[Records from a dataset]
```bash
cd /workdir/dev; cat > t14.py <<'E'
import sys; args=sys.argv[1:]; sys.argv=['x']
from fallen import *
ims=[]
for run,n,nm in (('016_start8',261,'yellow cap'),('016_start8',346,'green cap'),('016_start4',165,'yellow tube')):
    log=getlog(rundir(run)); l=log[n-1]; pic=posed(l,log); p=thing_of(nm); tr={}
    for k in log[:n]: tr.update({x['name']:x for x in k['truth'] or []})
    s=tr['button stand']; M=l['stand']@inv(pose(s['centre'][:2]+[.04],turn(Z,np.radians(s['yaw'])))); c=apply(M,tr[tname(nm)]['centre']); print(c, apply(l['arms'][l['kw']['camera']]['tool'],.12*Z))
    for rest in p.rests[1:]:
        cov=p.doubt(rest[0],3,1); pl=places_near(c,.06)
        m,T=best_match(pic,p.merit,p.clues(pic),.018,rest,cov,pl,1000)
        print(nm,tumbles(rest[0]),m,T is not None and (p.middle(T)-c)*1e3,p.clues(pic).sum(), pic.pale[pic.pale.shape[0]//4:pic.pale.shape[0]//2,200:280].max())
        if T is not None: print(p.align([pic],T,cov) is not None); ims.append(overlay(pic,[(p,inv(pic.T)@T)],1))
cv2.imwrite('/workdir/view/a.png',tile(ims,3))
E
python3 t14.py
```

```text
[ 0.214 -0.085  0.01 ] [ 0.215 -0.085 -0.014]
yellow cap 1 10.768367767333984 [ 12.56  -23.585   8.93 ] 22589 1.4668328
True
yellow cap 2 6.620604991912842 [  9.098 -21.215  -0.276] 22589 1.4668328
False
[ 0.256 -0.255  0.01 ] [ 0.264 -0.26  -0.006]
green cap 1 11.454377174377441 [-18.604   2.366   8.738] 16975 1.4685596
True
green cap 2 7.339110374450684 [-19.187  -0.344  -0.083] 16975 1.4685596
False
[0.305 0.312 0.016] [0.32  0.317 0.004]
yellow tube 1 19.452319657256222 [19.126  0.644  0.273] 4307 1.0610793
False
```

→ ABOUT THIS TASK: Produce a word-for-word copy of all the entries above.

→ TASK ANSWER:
```bash
cd /workdir/dev; cat > t14.py <<'E'
import sys; args=sys.argv[1:]; sys.argv=['x']
from fallen import *
ims=[]
for run,n,nm in (('016_start8',261,'yellow cap'),('016_start8',346,'green cap'),('016_start4',165,'yellow tube')):
    log=getlog(rundir(run)); l=log[n-1]; pic=posed(l,log); p=thing_of(nm); tr={}
    for k in log[:n]: tr.update({x['name']:x for x in k['truth'] or []})
    s=tr['button stand']; M=l['stand']@inv(pose(s['centre'][:2]+[.04],turn(Z,np.radians(s['yaw'])))); c=apply(M,tr[tname(nm)]['centre']); print(c, apply(l['arms'][l['kw']['camera']]['tool'],.12*Z))
    for rest in p.rests[1:]:
        cov=p.doubt(rest[0],3,1); pl=places_near(c,.06)
        m,T=best_match(pic,p.merit,p.clues(pic),.018,rest,cov,pl,1000)
        print(nm,tumbles(rest[0]),m,T is not None and (p.middle(T)-c)*1e3,p.clues(pic).sum(), pic.pale[pic.pale.shape[0]//4:pic.pale.shape[0]//2,200:280].max())
        if T is not None: print(p.align([pic],T,cov) is not None); ims.append(overlay(pic,[(p,inv(pic.T)@T)],1))
cv2.imwrite('/workdir/view/a.png',tile(ims,3))
E
python3 t14.py
```

```text
[ 0.214 -0.085  0.01 ] [ 0.215 -0.085 -0.014]
yellow cap 1 10.768367767333984 [ 12.56  -23.585   8.93 ] 22589 1.4668328
True
yellow cap 2 6.620604991912842 [  9.098 -21.215  -0.276] 22589 1.4668328
False
[ 0.256 -0.255  0.01 ] [ 0.264 -0.26  -0.006]
green cap 1 11.454377174377441 [-18.604   2.366   8.738] 16975 1.4685596
True
green cap 2 7.339110374450684 [-19.187  -0.344  -0.083] 16975 1.4685596
False
[0.305 0.312 0.016] [0.32  0.317 0.004]
yellow tube 1 19.452319657256222 [19.126  0.644  0.273] 4307 1.0610793
False
```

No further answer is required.